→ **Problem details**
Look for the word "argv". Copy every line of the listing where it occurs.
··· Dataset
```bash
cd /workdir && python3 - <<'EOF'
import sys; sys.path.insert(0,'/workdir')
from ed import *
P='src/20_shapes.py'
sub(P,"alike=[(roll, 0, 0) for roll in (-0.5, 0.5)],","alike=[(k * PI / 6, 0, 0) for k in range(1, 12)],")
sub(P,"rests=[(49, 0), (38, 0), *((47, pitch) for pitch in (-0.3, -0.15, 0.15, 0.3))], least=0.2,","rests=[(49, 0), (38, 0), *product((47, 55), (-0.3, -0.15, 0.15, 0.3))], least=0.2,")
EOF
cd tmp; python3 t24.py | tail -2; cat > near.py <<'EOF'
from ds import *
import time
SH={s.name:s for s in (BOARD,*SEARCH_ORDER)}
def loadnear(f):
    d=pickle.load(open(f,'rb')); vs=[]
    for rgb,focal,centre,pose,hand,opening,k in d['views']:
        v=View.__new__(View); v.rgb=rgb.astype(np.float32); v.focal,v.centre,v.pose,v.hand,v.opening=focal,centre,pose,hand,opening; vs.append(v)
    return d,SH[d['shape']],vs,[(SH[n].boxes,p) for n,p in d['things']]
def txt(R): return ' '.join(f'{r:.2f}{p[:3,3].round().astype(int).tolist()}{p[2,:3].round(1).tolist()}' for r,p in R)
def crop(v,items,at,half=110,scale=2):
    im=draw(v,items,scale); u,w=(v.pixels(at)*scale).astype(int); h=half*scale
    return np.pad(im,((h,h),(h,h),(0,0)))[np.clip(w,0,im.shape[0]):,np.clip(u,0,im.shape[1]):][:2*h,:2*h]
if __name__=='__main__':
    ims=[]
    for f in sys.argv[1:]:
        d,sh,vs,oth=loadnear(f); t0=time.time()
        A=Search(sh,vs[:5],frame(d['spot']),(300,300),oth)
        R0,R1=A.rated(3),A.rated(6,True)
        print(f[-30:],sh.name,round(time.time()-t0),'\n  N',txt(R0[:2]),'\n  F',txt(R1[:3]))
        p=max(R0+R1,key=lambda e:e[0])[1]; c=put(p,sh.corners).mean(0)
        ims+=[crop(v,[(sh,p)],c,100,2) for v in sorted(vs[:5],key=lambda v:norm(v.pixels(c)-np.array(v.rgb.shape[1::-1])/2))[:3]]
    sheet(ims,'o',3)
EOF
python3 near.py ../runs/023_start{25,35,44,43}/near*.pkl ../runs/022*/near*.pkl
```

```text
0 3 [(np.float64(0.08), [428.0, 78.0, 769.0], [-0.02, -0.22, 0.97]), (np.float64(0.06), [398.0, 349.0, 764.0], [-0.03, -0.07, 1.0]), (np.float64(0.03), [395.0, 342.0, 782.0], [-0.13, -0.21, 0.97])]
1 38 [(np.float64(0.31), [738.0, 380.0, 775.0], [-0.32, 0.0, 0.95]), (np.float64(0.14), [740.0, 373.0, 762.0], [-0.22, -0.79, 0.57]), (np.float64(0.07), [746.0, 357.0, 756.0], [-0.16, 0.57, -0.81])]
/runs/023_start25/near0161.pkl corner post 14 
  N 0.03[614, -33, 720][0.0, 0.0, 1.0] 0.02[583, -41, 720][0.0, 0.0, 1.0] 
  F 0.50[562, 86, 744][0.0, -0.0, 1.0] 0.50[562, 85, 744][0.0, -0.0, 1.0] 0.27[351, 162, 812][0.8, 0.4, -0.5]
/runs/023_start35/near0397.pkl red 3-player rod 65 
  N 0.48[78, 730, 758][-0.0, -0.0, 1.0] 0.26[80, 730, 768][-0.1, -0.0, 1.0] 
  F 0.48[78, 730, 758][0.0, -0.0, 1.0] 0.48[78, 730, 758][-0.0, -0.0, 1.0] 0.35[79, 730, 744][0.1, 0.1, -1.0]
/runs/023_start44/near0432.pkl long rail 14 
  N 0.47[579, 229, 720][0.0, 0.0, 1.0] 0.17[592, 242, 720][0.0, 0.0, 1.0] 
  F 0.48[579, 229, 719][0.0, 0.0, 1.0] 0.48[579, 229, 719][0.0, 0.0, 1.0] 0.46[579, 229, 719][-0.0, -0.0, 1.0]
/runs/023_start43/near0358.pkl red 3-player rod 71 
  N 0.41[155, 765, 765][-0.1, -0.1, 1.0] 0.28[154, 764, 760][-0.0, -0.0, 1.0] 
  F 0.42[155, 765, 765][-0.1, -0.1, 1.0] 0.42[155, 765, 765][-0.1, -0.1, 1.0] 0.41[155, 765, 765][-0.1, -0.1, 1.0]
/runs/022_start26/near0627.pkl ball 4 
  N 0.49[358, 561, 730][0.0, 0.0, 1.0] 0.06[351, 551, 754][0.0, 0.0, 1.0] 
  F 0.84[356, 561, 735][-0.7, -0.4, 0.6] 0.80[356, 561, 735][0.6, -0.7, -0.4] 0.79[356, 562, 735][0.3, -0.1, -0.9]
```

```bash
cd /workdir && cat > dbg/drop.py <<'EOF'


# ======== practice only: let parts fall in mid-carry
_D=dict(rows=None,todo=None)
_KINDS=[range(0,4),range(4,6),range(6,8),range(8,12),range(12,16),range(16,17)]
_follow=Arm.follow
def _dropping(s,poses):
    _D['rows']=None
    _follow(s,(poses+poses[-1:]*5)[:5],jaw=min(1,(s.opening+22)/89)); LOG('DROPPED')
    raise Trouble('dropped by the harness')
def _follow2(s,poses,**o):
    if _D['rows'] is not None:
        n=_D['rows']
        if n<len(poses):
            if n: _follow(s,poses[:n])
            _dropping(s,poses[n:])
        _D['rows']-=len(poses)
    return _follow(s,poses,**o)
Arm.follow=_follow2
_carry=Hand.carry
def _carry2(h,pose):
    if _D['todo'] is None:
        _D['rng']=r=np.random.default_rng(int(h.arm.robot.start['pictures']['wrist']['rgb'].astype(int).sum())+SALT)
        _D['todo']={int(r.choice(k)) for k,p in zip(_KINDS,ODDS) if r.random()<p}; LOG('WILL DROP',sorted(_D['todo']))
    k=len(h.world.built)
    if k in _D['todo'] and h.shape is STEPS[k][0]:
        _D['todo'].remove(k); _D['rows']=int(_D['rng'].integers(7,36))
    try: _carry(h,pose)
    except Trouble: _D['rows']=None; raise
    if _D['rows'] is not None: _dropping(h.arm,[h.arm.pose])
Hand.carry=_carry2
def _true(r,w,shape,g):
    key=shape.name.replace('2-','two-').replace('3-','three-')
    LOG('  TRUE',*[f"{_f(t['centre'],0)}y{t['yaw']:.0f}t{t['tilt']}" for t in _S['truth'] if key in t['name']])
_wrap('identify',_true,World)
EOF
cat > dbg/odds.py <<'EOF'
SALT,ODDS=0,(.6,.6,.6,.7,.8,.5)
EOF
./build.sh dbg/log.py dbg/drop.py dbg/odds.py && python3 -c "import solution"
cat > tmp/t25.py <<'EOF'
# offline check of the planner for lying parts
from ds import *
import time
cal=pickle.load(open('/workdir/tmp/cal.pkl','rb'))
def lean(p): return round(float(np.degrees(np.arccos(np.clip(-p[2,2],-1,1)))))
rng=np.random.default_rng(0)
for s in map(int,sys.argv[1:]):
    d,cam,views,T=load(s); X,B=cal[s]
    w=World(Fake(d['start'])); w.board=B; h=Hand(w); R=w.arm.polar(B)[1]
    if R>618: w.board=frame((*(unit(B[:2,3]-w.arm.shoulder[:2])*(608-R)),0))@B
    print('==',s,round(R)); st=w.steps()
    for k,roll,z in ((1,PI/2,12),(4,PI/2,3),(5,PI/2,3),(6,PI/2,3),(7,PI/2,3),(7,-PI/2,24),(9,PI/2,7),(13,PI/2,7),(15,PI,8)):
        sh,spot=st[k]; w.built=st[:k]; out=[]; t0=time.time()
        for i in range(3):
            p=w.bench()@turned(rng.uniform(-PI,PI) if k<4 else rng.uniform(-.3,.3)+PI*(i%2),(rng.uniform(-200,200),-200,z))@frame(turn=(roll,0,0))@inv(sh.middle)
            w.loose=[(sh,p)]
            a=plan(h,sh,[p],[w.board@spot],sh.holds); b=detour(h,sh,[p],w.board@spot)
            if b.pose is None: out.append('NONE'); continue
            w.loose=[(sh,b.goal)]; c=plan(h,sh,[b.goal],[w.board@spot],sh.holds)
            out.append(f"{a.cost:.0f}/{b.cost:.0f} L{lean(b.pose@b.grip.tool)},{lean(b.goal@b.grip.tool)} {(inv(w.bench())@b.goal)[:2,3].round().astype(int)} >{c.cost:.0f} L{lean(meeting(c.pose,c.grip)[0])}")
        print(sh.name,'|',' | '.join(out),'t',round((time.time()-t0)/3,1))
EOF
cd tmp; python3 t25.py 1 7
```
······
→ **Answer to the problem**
    for f in sys.argv[1:]:
for s in map(int,sys.argv[1:]):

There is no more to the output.